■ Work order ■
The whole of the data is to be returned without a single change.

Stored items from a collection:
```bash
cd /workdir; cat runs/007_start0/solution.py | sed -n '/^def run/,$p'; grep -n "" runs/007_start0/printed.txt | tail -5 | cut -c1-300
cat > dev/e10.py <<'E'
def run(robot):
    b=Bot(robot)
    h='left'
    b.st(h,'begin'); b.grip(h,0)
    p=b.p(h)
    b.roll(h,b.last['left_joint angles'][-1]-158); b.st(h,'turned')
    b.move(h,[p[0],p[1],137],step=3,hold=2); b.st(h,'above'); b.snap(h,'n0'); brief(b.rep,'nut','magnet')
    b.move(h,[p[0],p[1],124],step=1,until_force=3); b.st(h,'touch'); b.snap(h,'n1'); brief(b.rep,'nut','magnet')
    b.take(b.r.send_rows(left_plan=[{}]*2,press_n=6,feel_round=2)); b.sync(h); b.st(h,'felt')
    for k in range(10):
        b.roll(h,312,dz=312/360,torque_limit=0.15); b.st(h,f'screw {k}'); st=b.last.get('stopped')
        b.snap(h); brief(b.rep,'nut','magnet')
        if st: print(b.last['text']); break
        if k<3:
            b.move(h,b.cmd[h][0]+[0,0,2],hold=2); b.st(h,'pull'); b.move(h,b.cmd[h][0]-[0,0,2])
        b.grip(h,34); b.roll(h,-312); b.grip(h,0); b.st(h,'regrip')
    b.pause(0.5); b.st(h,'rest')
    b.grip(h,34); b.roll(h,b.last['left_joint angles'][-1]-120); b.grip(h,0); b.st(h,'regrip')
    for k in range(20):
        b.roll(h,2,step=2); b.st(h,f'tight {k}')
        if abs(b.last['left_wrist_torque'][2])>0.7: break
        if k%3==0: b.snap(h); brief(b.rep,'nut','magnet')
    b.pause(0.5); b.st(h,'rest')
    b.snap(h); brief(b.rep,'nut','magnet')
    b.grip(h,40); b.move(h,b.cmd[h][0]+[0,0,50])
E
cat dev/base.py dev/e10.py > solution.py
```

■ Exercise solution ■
```bash
cd /workdir; cat runs/007_start0/solution.py | sed -n '/^def run/,$p'; grep -n "" runs/007_start0/printed.txt | tail -5 | cut -c1-300
cat > dev/e10.py <<'E'
def run(robot):
    b=Bot(robot)
    h='left'
    b.st(h,'begin'); b.grip(h,0)
    p=b.p(h)
    b.roll(h,b.last['left_joint angles'][-1]-158); b.st(h,'turned')
    b.move(h,[p[0],p[1],137],step=3,hold=2); b.st(h,'above'); b.snap(h,'n0'); brief(b.rep,'nut','magnet')
    b.move(h,[p[0],p[1],124],step=1,until_force=3); b.st(h,'touch'); b.snap(h,'n1'); brief(b.rep,'nut','magnet')
    b.take(b.r.send_rows(left_plan=[{}]*2,press_n=6,feel_round=2)); b.sync(h); b.st(h,'felt')
    for k in range(10):
        b.roll(h,312,dz=312/360,torque_limit=0.15); b.st(h,f'screw {k}'); st=b.last.get('stopped')
        b.snap(h); brief(b.rep,'nut','magnet')
        if st: print(b.last['text']); break
        if k<3:
            b.move(h,b.cmd[h][0]+[0,0,2],hold=2); b.st(h,'pull'); b.move(h,b.cmd[h][0]-[0,0,2])
        b.grip(h,34); b.roll(h,-312); b.grip(h,0); b.st(h,'regrip')
    b.pause(0.5); b.st(h,'rest')
    b.grip(h,34); b.roll(h,b.last['left_joint angles'][-1]-120); b.grip(h,0); b.st(h,'regrip')
    for k in range(20):
        b.roll(h,2,step=2); b.st(h,f'tight {k}')
        if abs(b.last['left_wrist_torque'][2])>0.7: break
        if k%3==0: b.snap(h); brief(b.rep,'nut','magnet')
    b.pause(0.5); b.st(h,'rest')
    b.snap(h); brief(b.rep,'nut','magnet')
    b.grip(h,40); b.move(h,b.cmd[h][0]+[0,0,50])
E
cat dev/base.py dev/e10.py > solution.py
```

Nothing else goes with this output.